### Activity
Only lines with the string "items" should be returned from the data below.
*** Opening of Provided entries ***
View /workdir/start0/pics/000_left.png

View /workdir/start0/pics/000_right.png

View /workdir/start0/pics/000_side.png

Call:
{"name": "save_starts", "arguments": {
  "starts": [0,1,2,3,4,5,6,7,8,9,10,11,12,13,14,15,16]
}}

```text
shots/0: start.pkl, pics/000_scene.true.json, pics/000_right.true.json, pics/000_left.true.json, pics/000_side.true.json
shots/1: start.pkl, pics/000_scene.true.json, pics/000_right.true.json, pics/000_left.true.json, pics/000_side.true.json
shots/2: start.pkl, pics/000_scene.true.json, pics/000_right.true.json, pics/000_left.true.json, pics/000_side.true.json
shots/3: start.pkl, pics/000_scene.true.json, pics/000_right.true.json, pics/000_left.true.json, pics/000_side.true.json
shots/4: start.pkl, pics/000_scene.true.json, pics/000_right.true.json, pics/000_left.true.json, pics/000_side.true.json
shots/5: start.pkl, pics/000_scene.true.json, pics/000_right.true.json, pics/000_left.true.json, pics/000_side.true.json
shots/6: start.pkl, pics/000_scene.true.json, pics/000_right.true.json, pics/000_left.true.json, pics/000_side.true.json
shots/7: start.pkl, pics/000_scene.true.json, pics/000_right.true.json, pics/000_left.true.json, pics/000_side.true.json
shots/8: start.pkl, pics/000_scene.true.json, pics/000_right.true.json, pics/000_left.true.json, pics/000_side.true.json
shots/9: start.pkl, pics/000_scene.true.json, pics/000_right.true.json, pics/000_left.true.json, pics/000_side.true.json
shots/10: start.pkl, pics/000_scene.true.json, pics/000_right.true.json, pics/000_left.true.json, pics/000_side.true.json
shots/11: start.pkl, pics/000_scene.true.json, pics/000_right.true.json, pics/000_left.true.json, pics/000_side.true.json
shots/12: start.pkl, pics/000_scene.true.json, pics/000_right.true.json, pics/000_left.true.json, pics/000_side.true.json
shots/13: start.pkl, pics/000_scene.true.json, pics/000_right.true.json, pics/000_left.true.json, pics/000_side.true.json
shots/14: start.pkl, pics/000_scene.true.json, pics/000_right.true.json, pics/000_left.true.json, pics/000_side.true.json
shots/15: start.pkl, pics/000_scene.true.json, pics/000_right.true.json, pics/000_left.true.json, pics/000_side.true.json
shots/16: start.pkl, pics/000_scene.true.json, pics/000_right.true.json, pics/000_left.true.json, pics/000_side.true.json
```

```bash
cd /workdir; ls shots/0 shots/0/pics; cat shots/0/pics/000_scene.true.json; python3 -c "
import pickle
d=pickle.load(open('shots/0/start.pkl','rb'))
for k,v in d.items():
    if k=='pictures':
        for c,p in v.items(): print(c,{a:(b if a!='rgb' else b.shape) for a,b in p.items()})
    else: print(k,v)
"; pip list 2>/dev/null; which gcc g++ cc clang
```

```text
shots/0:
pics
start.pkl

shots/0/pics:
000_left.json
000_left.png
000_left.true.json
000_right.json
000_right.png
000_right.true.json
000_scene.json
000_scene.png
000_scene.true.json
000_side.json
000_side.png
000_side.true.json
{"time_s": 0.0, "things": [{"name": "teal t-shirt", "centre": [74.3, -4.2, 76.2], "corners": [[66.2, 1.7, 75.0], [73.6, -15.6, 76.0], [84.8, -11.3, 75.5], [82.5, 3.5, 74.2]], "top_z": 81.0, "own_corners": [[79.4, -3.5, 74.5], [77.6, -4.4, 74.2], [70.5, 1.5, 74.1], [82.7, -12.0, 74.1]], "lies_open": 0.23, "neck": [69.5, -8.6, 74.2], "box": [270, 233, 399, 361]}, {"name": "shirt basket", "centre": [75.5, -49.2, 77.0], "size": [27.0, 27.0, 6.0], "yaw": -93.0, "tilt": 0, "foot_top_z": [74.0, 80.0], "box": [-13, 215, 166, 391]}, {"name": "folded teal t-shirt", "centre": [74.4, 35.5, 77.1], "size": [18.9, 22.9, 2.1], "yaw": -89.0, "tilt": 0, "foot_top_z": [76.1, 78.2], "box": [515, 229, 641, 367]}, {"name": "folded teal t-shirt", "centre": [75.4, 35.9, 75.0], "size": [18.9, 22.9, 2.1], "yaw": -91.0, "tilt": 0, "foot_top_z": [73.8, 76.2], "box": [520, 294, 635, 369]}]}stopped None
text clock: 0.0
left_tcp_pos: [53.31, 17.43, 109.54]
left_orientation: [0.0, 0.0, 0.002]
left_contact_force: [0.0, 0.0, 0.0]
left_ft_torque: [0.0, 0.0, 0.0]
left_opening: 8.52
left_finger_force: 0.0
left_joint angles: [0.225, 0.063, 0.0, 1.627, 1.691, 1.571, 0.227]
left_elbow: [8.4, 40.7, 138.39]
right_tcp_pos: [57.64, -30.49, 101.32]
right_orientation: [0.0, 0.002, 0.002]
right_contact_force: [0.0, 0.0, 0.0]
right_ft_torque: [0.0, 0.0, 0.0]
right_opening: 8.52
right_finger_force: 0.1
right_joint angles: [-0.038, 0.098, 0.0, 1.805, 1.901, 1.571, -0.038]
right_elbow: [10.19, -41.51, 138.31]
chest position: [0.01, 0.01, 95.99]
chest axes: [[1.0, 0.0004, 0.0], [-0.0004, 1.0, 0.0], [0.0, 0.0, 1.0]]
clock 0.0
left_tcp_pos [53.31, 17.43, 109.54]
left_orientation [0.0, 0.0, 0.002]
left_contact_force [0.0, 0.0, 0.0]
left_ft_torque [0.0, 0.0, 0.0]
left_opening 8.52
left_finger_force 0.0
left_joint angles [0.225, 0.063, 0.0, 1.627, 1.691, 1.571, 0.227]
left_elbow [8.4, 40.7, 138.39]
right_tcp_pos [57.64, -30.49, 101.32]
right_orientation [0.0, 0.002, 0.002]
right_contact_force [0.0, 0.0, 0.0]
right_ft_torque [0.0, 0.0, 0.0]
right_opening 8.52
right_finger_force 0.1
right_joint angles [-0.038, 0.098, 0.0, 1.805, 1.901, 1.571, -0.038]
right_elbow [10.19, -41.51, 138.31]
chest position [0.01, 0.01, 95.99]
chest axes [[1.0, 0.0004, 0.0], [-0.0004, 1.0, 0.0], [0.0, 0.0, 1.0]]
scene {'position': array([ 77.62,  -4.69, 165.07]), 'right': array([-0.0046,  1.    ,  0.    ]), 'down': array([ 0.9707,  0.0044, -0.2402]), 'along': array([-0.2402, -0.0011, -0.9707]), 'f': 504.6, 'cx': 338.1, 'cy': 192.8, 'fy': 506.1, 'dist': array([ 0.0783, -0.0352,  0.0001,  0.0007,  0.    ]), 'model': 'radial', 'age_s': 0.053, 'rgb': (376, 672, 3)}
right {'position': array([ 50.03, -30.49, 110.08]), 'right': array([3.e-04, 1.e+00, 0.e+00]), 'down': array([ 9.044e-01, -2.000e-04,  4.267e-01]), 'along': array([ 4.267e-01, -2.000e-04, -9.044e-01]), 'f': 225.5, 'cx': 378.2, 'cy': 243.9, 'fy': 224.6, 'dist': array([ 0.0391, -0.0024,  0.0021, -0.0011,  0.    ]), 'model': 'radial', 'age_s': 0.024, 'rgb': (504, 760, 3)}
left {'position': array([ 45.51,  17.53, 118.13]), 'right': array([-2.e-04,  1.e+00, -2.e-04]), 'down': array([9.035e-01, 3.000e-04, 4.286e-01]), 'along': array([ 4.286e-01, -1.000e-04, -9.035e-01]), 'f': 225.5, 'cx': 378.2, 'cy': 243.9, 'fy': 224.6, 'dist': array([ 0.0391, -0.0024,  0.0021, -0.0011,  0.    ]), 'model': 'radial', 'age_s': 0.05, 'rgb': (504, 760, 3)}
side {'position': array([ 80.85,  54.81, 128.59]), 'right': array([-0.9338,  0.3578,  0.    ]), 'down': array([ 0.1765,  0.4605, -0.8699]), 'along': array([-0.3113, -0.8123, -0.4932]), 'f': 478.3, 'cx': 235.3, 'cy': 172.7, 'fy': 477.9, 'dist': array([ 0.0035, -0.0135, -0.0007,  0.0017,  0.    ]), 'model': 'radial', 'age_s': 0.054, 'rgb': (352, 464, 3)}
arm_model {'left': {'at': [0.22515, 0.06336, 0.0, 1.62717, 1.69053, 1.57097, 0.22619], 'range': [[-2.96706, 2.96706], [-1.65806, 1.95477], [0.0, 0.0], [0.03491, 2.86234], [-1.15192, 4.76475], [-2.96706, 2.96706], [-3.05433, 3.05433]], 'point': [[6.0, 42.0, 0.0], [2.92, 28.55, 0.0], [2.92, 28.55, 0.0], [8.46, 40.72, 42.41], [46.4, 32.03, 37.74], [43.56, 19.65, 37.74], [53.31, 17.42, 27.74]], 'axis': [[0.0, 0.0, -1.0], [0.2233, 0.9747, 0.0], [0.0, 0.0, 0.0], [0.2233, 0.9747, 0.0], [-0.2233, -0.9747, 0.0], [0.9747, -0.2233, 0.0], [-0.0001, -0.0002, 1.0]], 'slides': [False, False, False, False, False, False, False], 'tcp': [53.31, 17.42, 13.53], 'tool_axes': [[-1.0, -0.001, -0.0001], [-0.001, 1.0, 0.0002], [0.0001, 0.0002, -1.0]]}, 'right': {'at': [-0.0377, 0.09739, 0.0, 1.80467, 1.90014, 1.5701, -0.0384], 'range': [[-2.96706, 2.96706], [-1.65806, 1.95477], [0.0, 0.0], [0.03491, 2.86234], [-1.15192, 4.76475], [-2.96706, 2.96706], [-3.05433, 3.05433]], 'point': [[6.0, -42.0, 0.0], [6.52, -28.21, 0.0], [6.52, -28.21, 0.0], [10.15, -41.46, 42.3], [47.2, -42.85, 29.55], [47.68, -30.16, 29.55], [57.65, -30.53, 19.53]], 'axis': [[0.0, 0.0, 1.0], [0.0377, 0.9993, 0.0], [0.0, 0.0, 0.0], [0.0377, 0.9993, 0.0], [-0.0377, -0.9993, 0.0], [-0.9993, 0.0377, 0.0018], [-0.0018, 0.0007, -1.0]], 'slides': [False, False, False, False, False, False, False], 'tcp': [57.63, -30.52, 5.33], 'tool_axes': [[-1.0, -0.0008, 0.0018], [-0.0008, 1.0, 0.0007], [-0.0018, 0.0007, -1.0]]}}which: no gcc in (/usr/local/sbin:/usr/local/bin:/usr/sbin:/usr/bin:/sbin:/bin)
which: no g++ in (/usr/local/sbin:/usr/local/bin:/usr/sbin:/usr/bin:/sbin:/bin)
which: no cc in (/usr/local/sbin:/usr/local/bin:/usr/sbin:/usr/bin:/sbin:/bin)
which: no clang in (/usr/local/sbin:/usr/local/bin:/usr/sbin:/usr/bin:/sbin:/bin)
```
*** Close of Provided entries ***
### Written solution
for k,v in d.items():
        for c,p in v.items(): print(c,{a:(b if a!='rgb' else b.shape) for a,b in p.items()})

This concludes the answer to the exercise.